4.6. Electron Microscopy

Bacteria were grown to 1 × 109 CFU and incubated with 0.2 mM AMPR-22 for an hour in culture medium, and then they were centrifuged at 1000× g for 5 min. TEM samples were fixed with 2% paraformaldehyde and 2.5% glutaraldehyde in 0.1 M phosphate buffer (pH 7.4) for 18 h at 4 °C. The samples were then washed two times with the same buffer used in fixation and postfixed with 2% osmium tetroxide for 90 min. After standard dehydration in ethanol (60, 70, 90, 95, and 100%), the fixed samples were infiltrated and embedded in a propylene oxide and Epon mixture. They were then cut into 70-nm sections using an FC7 ultramicrotome (Leica, Vienna, Austria) and placed on double grids. TEM images were made using a H-7650 transmission electron microscope (Hitachi, Tokyo, Japan) with 80 kV acceleration voltage. For SEM, the bacteria were treated with AMPR-22 in the same manner as for TEM. The samples were pre-fixed with medium (2.5% glutaraldehyde in 0.1 M phosphate buffer at pH 7.4) for 18 h at 4 °C. After centrifugation at 1000× g for 5 min, the pellet was washed two times for 20 min with the same buffer. Samples were postfixed with 2% osmium tetroxide for 2 h and then subjected to standard dehydration in ethanol (60%, 70%, 90%, 95%, and 100%). The samples were air dried, attached to a stub, and coated with platinum using an E-1045 ion sputter (Hitachi, Tokyo, Japan). The SEM images were observed using a S-4700 scanning electron microscope (Hitachi, Tokyo, Japan).

4.7. Cell Viability Assay

Mammalian cell viability was measured using a 3-(4,5-dimethylthiazol-2-yl)-2,5-diphenyltetrazolium bromide (MTT) assay in HeLa and HEK 293 cells. Cells were cultured on 96-well plates and incubated separately with AMPR-11, AMPR-21, AMPR-22, magainin 2, or daptomycin. After incubation for an hour, the cells were incubated with MTT solution (2 mg/mL of MTT in PBS) for an hour, and the media were removed, and dimethyl sulfoxide was added to allow the MTT formazans to solubilize. The optical density was measured using a SpectraMax Plus 384 microplate reader (Molecular Devices, San Jose, CA, USA) at 550 nm.
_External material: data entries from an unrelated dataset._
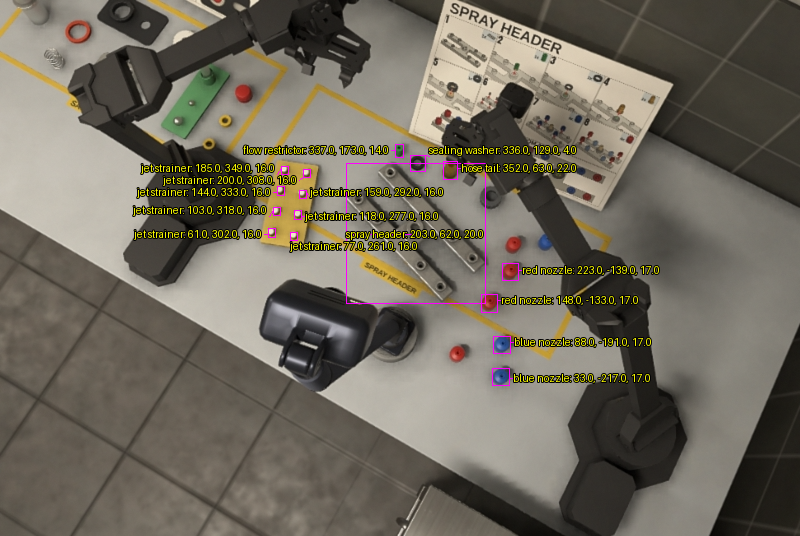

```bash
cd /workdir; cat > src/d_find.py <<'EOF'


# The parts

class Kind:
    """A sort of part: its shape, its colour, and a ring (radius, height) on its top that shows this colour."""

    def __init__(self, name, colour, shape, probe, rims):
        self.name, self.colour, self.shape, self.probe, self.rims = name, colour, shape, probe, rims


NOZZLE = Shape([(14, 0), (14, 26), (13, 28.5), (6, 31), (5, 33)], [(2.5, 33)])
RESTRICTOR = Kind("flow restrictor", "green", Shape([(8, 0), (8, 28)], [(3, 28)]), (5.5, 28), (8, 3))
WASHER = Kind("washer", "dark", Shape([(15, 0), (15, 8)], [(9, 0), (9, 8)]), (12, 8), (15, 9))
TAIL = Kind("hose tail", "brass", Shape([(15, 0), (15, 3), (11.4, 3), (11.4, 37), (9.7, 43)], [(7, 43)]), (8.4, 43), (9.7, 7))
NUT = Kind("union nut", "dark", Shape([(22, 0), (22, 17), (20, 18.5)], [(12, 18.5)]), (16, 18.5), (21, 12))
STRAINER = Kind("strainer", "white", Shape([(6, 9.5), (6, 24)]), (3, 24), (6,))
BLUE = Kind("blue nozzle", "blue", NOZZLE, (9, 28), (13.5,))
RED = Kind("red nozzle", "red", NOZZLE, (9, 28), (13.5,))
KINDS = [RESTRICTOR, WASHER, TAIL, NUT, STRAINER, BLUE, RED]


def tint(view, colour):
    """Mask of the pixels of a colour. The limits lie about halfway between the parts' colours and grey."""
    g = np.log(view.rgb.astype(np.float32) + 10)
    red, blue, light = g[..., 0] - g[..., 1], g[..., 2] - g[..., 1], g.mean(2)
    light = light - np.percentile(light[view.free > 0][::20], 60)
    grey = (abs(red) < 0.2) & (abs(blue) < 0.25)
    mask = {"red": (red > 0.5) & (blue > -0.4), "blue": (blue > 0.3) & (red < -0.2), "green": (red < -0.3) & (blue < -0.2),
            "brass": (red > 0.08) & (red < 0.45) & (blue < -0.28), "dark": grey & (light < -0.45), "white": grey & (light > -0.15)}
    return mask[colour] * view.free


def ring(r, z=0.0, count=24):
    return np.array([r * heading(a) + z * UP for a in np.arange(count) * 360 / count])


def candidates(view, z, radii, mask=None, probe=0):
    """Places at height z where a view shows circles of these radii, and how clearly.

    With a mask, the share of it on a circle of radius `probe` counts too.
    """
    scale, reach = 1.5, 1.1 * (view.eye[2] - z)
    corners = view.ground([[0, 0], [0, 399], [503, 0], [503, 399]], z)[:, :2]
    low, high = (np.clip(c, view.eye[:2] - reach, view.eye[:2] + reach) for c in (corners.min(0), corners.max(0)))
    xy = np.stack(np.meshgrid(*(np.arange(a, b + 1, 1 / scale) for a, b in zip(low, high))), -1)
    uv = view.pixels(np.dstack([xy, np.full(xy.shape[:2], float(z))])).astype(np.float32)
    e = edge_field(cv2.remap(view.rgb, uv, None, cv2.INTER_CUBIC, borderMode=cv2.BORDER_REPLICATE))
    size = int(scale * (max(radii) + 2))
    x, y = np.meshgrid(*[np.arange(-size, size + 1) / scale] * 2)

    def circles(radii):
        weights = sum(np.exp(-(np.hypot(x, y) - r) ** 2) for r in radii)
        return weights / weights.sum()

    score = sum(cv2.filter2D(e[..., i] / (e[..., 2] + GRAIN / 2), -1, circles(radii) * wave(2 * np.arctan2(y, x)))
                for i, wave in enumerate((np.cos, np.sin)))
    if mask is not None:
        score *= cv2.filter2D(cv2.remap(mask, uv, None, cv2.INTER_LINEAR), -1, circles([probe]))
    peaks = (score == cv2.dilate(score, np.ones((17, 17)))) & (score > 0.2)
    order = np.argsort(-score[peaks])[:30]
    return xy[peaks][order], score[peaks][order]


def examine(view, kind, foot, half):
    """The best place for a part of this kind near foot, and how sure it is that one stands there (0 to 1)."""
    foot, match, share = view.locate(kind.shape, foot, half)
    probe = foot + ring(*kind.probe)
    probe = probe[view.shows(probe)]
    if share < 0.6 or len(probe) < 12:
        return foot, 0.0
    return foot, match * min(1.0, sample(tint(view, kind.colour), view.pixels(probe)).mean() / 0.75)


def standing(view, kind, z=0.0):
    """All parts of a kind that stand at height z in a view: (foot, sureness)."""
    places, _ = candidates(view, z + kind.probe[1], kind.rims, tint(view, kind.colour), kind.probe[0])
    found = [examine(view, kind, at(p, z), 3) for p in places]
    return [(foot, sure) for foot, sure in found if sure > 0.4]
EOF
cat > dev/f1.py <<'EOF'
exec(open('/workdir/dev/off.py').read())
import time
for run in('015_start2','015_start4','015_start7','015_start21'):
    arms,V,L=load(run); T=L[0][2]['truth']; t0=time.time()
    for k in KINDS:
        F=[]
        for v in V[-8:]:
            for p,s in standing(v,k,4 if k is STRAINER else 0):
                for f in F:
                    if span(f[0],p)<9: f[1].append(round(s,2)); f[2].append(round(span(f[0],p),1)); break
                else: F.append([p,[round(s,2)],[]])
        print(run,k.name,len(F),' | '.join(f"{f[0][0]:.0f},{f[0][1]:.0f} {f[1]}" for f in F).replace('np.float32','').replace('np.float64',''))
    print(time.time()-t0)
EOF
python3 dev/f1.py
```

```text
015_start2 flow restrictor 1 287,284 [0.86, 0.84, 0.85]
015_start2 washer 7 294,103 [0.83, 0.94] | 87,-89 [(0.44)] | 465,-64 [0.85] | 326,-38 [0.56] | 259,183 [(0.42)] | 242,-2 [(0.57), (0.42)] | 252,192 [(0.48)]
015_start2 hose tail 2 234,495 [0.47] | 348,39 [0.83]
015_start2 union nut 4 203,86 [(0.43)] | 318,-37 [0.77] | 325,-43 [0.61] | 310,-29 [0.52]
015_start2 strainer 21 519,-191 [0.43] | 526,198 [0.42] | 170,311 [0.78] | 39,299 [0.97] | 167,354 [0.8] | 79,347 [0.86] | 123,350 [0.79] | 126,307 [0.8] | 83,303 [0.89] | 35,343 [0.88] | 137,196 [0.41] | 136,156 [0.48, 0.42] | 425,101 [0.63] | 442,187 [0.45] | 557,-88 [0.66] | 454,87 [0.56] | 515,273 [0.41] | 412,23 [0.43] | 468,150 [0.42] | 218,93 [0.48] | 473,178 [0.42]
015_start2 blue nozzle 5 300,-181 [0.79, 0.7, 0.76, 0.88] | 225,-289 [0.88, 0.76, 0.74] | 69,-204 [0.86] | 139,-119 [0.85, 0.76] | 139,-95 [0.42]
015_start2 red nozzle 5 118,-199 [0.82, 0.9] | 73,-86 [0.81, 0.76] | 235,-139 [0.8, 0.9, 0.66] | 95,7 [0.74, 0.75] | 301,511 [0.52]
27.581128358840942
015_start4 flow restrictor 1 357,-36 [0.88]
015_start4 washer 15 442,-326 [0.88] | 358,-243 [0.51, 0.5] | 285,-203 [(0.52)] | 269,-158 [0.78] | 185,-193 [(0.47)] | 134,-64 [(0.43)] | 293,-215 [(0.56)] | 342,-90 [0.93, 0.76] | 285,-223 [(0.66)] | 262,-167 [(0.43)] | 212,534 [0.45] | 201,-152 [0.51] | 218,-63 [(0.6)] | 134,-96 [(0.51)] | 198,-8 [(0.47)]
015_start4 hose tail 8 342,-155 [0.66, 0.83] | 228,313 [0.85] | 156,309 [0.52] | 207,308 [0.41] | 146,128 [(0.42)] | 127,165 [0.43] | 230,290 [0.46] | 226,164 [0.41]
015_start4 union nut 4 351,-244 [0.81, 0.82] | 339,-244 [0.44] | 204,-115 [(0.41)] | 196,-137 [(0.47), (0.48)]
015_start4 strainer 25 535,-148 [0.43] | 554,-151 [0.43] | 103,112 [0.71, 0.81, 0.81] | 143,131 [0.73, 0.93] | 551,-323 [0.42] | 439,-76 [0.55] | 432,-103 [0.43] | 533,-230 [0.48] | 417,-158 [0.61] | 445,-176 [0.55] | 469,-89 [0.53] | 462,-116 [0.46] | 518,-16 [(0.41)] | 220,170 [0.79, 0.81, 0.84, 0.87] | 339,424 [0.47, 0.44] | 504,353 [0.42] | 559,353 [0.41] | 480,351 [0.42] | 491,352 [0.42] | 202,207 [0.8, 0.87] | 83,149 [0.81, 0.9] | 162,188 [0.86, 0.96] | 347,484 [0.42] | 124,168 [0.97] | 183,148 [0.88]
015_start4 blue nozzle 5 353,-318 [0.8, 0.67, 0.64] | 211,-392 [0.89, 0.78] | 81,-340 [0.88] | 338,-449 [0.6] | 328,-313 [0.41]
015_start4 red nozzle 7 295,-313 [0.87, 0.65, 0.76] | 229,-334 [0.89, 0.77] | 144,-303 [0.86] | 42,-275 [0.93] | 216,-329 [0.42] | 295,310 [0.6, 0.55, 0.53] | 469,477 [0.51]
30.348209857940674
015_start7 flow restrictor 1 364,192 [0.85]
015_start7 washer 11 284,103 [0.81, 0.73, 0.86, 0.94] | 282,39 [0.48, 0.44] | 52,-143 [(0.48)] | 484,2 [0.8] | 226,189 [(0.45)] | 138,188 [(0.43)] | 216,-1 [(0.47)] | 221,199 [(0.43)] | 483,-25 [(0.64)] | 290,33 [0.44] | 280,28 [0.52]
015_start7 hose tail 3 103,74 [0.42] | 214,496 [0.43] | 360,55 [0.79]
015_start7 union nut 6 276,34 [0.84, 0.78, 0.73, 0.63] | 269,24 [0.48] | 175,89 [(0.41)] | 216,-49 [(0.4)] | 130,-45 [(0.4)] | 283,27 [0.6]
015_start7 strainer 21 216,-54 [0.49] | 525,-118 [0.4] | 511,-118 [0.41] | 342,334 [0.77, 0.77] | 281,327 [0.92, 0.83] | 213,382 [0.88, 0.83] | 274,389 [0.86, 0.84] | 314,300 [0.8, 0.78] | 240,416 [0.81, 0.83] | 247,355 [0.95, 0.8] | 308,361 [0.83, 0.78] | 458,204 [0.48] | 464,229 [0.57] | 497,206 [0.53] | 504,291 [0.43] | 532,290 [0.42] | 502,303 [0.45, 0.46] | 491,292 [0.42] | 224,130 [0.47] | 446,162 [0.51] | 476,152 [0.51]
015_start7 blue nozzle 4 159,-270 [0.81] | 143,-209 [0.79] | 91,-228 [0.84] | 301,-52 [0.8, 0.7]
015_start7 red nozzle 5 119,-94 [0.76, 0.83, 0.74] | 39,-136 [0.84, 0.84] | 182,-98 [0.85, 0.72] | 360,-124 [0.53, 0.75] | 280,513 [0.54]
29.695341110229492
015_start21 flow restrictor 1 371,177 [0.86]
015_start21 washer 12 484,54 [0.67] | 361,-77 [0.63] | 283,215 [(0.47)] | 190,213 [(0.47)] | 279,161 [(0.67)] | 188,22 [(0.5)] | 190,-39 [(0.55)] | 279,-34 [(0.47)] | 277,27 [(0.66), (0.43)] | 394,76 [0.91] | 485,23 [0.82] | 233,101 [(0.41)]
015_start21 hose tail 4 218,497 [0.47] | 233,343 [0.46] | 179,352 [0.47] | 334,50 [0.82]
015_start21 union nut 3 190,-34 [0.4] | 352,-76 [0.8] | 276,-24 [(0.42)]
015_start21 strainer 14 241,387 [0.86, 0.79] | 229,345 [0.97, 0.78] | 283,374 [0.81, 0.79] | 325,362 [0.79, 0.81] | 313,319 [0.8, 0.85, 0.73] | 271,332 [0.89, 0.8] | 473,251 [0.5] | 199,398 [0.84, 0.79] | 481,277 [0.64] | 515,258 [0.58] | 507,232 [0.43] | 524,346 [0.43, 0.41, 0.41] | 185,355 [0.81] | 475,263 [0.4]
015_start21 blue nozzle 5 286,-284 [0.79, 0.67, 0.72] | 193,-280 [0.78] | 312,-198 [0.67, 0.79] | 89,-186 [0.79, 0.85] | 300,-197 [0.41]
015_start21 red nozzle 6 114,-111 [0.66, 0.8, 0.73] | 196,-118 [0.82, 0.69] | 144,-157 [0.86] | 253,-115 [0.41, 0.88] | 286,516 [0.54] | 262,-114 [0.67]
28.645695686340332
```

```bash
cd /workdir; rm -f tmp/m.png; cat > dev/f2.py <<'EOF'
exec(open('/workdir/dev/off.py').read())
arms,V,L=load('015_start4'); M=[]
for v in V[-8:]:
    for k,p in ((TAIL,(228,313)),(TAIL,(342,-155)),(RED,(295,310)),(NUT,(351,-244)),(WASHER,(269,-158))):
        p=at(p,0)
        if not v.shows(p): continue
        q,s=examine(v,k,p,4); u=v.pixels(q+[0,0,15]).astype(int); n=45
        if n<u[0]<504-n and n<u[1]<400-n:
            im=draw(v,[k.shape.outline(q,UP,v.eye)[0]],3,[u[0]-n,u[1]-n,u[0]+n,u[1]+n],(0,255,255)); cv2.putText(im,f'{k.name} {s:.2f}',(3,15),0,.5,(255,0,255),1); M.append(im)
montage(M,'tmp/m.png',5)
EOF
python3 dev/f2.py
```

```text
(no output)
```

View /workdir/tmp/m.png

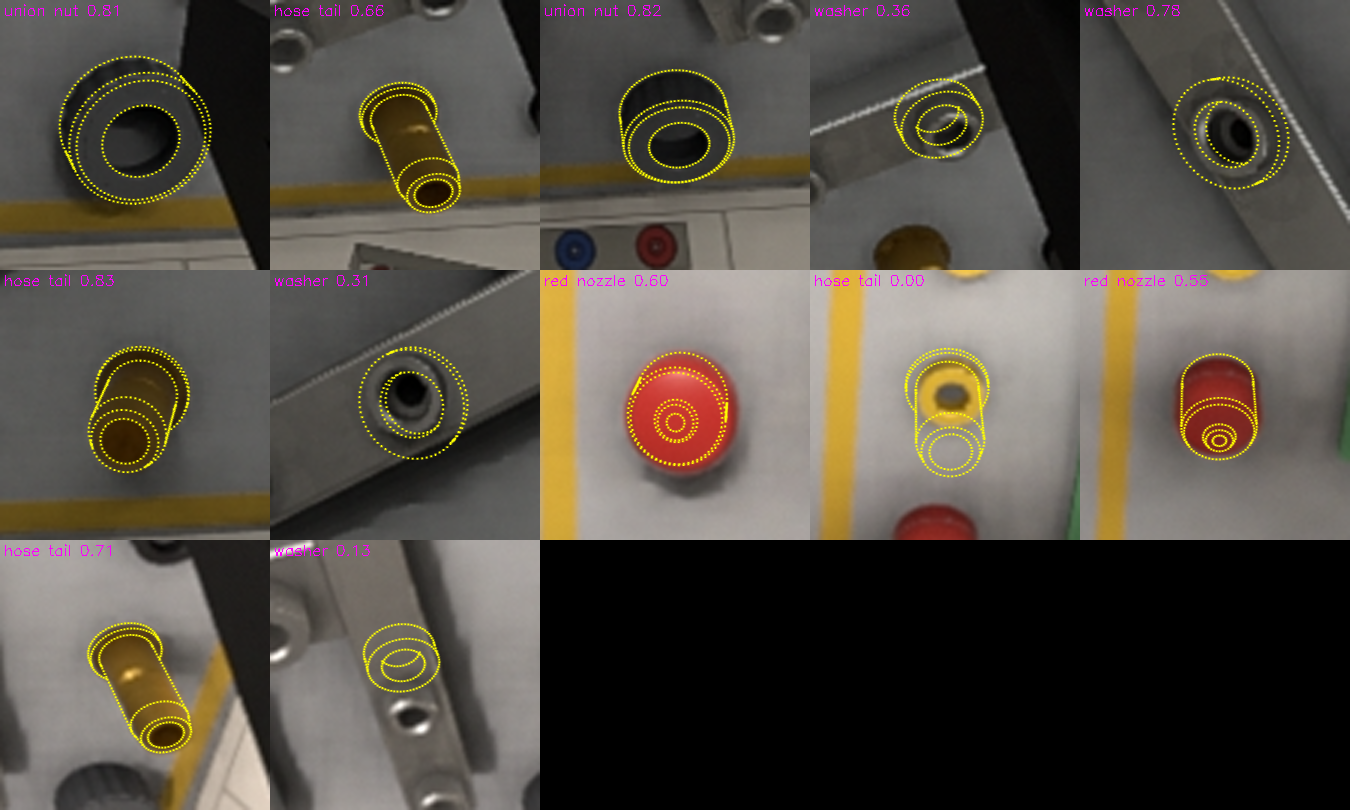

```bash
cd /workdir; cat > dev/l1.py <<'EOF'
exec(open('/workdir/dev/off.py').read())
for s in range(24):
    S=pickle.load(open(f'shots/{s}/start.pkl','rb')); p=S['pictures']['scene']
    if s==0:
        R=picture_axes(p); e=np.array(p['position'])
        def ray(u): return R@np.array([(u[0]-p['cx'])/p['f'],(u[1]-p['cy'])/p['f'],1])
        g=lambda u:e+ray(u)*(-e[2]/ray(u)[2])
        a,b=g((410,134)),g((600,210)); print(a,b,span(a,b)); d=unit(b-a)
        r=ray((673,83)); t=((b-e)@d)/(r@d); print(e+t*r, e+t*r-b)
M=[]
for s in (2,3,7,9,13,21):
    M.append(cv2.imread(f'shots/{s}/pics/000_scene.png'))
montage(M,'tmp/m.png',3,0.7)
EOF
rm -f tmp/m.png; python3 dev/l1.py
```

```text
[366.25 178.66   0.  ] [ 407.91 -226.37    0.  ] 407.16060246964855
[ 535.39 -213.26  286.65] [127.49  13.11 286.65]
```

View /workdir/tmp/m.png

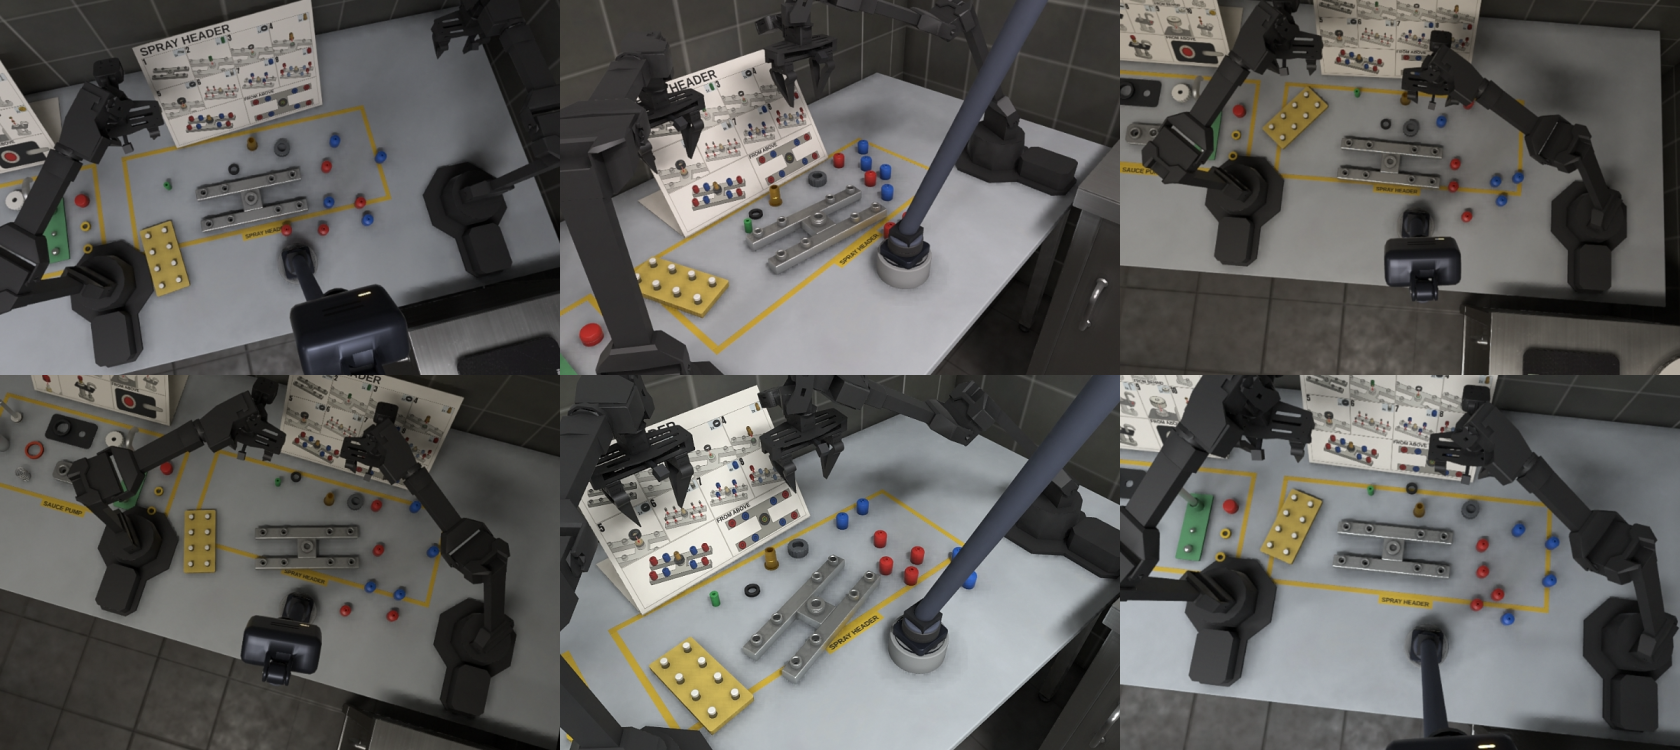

4.8. Hemolysis and White Blood Cell Toxicity Assay

For the hemolytic assay, mouse and human whole blood was diluted with PBS (pH 7.4) and centrifuged for 10 min at 500× g. After removing the supernatant and rinsing the pellet three times with PBS, we resuspended the erythrocytes in PBS at 2% volume. The blood solution was added to the solution of peptides with two-fold serial dilution on a 96-well plate. After incubation for an hour at 37 °C, the plate was centrifuged at 2500× g for 10 min, and the absorbance of the supernatant was measured at 550 nm. The PBS-treated sample was the negative control, and the 0.1% Triton X-100–treated sample was the positive control. To measure white blood cell toxicity, mouse and human PBMCs were freshly isolated as previously described [46], and 70% ethanol (positive control) or AMPR-22 was administered using two-fold diluted concentrations (0 to 256 μg/mL) for 30 min. To measure cell death, a LIVE/DEAD® fixable green dead cell stain kit (Thermo Fisher Scientific, Waltham, MS, USA) was used following the manufacturer′s instructions, and flow cytometry was performed using a FACS Canto II (BD Biosciences, CA, USA). The toxicity of AMPR-22 was compared with negative (PBS-treated) and positive controls, and the data were analyzed using FlowJo software (Tree Star, OR, USA).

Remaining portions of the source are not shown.